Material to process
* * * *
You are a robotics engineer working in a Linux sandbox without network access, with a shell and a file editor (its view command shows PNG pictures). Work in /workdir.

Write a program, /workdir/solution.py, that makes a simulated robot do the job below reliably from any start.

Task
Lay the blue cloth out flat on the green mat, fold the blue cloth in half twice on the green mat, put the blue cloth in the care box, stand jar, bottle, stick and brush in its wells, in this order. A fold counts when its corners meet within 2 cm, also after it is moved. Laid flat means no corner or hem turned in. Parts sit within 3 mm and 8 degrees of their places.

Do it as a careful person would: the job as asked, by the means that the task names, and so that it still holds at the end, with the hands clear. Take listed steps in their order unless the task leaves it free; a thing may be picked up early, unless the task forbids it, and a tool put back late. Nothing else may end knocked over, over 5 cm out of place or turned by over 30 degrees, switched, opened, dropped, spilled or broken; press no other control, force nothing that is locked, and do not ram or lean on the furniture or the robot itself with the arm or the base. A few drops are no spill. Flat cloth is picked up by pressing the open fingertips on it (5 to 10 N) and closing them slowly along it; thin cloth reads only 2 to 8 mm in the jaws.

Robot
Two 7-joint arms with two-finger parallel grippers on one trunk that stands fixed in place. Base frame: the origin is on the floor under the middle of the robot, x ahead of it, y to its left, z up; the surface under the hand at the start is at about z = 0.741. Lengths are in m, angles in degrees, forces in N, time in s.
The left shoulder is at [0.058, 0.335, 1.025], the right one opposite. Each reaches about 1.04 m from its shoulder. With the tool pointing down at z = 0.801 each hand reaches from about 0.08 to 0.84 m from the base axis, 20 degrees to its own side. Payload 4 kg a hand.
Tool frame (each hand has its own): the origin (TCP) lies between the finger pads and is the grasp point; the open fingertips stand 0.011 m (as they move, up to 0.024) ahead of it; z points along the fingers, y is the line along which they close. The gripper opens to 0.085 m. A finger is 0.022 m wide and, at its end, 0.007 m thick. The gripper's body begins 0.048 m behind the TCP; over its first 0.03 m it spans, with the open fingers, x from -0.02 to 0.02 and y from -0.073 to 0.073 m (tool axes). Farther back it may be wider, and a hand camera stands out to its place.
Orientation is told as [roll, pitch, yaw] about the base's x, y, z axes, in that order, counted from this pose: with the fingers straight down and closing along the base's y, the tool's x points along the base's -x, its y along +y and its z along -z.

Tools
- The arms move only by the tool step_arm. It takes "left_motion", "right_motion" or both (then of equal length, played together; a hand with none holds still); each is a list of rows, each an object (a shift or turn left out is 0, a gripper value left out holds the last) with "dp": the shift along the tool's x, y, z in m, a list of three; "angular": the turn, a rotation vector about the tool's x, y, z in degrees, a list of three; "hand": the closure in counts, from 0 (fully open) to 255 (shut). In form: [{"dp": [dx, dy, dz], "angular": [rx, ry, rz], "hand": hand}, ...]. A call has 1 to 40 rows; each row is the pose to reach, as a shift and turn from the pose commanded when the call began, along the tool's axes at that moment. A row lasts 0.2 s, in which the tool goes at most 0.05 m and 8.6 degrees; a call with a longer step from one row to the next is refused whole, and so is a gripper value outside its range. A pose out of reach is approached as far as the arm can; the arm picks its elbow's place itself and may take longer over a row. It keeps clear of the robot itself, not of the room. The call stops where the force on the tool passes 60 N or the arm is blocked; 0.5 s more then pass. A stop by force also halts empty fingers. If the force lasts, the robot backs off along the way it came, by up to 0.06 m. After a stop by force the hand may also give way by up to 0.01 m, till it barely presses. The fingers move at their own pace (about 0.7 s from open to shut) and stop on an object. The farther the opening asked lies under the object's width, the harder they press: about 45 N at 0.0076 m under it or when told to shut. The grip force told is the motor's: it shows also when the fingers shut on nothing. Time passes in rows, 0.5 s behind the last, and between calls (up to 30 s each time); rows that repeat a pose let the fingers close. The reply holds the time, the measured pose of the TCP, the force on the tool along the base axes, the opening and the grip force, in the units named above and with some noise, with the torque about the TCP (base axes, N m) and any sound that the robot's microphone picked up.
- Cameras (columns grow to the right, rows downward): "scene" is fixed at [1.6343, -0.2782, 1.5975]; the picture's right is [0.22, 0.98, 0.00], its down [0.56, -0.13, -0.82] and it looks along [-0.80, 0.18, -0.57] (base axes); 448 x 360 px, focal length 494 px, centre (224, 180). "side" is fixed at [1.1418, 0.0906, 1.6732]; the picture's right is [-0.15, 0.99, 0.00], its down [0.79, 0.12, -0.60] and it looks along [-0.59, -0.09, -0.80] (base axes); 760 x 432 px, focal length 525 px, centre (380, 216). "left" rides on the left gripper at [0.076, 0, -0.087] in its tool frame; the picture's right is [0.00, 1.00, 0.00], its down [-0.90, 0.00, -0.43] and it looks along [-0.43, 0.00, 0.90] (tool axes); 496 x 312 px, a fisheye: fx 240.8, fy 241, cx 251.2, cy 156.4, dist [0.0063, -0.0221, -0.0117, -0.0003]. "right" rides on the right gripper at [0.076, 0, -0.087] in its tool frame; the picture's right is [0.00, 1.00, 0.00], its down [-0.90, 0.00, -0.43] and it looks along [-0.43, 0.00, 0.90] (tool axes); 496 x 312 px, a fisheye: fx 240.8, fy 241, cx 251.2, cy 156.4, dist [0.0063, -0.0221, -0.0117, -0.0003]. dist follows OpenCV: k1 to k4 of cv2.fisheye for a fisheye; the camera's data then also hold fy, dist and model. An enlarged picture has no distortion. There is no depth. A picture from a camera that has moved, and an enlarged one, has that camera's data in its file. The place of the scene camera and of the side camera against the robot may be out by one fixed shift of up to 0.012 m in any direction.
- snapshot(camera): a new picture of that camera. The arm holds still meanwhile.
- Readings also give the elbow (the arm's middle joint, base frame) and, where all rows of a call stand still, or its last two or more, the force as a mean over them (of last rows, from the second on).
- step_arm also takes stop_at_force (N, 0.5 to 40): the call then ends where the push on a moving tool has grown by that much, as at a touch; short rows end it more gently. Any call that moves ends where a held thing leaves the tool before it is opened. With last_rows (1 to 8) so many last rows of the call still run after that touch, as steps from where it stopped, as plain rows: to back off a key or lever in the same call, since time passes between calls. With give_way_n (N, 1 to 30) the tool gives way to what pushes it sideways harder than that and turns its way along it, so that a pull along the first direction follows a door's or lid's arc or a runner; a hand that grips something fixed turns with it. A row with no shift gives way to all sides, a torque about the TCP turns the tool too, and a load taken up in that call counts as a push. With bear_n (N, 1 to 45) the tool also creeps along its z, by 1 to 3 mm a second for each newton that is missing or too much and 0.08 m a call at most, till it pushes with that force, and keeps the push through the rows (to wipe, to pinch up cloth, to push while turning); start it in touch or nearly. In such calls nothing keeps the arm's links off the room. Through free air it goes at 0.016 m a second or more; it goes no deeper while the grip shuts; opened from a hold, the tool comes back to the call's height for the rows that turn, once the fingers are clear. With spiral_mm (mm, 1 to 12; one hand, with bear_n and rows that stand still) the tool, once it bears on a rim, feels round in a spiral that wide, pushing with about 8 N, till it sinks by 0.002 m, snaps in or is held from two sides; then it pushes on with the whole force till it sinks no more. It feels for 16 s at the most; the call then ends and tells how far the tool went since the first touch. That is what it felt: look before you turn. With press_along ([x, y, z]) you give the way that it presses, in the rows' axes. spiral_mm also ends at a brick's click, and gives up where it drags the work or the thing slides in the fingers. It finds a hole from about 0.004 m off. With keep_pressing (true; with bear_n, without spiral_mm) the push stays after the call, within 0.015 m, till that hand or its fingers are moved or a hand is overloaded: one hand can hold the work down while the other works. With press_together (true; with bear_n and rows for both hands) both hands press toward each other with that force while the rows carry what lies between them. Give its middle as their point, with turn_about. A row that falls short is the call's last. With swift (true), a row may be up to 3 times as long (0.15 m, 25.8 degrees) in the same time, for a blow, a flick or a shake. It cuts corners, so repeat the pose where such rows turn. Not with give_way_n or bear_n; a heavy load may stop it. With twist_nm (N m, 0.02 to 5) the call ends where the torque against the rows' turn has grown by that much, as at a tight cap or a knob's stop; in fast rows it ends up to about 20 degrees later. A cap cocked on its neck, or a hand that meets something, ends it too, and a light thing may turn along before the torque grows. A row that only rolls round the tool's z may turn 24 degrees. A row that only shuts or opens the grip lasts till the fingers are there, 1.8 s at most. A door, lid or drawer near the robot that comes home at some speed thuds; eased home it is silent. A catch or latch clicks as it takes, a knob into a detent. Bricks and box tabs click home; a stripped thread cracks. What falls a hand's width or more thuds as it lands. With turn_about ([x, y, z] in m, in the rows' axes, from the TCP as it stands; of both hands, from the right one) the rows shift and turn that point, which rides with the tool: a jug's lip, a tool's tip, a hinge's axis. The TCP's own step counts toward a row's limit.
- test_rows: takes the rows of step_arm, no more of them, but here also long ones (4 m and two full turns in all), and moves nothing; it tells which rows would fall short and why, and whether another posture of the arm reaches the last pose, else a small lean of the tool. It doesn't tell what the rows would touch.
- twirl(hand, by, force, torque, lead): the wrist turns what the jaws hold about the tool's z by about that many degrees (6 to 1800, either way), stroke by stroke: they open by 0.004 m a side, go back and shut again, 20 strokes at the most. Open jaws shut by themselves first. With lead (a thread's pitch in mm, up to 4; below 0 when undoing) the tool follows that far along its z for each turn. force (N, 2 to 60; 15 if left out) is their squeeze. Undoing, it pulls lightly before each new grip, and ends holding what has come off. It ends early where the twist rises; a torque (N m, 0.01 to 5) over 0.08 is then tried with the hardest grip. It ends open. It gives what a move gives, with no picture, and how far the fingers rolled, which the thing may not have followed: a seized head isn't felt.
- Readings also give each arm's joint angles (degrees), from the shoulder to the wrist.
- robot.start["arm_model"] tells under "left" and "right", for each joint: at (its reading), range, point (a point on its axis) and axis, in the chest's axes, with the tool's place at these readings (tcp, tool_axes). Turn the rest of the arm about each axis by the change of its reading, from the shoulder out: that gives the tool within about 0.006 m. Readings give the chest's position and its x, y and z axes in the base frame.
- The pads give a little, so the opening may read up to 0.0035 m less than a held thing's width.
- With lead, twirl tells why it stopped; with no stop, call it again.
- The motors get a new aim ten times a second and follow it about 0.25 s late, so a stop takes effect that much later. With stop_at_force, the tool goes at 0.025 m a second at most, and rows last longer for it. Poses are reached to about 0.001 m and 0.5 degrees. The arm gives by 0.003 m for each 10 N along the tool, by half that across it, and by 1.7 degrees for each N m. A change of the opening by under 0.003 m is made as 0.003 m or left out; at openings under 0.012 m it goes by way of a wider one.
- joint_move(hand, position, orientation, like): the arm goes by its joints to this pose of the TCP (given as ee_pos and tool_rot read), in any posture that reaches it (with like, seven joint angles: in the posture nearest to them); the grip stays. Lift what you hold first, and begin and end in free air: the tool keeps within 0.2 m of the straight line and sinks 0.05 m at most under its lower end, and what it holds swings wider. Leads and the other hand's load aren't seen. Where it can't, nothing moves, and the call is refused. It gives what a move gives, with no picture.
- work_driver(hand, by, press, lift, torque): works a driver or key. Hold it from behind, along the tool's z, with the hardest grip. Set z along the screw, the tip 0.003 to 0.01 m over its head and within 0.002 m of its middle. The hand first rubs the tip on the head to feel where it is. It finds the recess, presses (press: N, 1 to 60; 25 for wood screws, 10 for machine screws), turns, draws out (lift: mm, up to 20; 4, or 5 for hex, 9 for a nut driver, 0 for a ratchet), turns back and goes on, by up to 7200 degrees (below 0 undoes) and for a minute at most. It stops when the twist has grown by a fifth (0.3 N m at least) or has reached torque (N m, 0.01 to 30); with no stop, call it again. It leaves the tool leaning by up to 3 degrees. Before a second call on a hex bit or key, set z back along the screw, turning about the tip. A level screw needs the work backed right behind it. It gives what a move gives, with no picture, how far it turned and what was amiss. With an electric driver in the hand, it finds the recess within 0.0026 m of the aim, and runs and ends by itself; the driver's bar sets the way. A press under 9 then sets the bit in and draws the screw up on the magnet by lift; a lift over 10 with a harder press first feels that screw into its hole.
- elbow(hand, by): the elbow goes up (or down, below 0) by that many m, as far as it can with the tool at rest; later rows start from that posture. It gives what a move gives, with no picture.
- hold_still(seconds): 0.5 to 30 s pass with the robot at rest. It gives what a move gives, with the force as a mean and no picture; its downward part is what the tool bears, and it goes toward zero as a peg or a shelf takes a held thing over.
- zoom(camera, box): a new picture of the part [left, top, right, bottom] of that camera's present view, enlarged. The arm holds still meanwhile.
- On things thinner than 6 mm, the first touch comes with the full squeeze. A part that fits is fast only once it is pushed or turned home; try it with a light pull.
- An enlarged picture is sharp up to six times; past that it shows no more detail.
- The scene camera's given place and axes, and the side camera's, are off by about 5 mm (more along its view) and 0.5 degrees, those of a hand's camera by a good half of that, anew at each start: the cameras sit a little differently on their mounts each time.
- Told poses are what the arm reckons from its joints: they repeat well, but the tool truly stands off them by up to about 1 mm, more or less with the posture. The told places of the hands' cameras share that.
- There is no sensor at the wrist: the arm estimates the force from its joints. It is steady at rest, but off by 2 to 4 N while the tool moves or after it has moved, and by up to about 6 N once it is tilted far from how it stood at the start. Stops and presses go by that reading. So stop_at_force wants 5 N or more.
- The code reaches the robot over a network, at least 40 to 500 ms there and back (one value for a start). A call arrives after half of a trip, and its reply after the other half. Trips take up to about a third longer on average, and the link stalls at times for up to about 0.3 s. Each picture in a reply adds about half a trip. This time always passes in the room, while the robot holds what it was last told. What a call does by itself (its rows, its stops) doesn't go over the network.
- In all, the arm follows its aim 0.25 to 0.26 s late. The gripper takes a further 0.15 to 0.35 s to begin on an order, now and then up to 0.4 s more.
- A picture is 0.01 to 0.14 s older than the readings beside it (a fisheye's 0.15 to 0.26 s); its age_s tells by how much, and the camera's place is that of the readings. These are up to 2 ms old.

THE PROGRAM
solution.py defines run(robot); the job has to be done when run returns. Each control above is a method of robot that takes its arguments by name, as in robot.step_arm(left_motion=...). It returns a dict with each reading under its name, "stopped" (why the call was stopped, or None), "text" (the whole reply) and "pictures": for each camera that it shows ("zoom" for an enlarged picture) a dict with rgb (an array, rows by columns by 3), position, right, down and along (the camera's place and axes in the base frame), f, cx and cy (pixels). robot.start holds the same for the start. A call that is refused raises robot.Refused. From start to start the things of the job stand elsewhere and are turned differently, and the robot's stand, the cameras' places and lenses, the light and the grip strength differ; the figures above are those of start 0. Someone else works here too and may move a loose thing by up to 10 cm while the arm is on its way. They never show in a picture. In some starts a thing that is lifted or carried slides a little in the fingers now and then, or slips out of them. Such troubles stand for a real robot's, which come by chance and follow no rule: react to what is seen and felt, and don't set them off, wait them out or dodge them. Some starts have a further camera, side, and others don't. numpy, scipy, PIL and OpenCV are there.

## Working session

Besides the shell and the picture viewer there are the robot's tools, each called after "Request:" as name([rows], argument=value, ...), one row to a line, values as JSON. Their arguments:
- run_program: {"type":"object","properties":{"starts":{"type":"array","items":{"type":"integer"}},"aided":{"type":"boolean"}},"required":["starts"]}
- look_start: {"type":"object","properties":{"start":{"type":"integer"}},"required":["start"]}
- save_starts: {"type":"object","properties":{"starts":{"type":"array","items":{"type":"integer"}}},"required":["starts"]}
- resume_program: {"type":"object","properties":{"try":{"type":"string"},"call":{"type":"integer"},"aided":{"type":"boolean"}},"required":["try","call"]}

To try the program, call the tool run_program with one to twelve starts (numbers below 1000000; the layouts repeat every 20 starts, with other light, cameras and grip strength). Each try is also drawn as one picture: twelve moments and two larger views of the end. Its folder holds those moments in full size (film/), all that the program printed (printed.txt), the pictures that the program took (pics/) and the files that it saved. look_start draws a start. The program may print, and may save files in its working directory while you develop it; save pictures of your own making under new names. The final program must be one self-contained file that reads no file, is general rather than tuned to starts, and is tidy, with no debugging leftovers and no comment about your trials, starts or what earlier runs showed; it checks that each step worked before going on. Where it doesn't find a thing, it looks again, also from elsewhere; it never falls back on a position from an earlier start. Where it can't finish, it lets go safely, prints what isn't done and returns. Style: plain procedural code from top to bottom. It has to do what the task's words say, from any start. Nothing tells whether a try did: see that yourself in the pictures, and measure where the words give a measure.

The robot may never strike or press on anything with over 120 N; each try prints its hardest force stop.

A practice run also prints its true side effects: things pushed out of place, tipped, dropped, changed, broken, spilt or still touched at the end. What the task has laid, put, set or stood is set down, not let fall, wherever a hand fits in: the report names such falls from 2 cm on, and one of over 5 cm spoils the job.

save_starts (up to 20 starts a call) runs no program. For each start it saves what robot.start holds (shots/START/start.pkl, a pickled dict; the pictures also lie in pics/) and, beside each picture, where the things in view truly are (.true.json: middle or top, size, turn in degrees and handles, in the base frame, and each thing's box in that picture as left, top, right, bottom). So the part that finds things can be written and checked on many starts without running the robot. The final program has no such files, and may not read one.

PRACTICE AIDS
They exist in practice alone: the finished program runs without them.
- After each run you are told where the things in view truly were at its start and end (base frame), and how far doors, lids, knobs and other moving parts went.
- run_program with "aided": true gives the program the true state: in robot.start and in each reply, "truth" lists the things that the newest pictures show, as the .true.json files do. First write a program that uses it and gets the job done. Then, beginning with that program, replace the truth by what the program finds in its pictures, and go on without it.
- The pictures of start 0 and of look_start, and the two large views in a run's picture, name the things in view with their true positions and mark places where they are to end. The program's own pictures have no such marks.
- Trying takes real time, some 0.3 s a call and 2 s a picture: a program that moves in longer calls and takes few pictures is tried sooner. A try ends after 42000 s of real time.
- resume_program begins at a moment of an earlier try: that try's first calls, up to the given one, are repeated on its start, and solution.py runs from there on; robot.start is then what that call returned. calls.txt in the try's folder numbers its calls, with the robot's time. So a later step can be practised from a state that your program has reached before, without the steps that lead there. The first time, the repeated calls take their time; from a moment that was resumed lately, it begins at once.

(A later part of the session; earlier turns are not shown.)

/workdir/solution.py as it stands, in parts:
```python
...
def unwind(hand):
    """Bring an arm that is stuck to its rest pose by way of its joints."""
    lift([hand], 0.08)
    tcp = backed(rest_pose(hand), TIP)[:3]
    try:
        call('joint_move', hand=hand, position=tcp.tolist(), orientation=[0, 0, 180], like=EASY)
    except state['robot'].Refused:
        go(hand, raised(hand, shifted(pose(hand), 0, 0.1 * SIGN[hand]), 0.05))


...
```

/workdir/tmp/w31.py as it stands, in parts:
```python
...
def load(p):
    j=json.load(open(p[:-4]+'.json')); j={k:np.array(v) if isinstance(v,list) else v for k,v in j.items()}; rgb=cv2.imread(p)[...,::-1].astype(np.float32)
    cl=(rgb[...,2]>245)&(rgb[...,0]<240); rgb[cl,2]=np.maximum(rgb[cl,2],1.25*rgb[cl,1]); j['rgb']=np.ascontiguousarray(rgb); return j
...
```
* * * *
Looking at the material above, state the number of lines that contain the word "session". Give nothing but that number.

2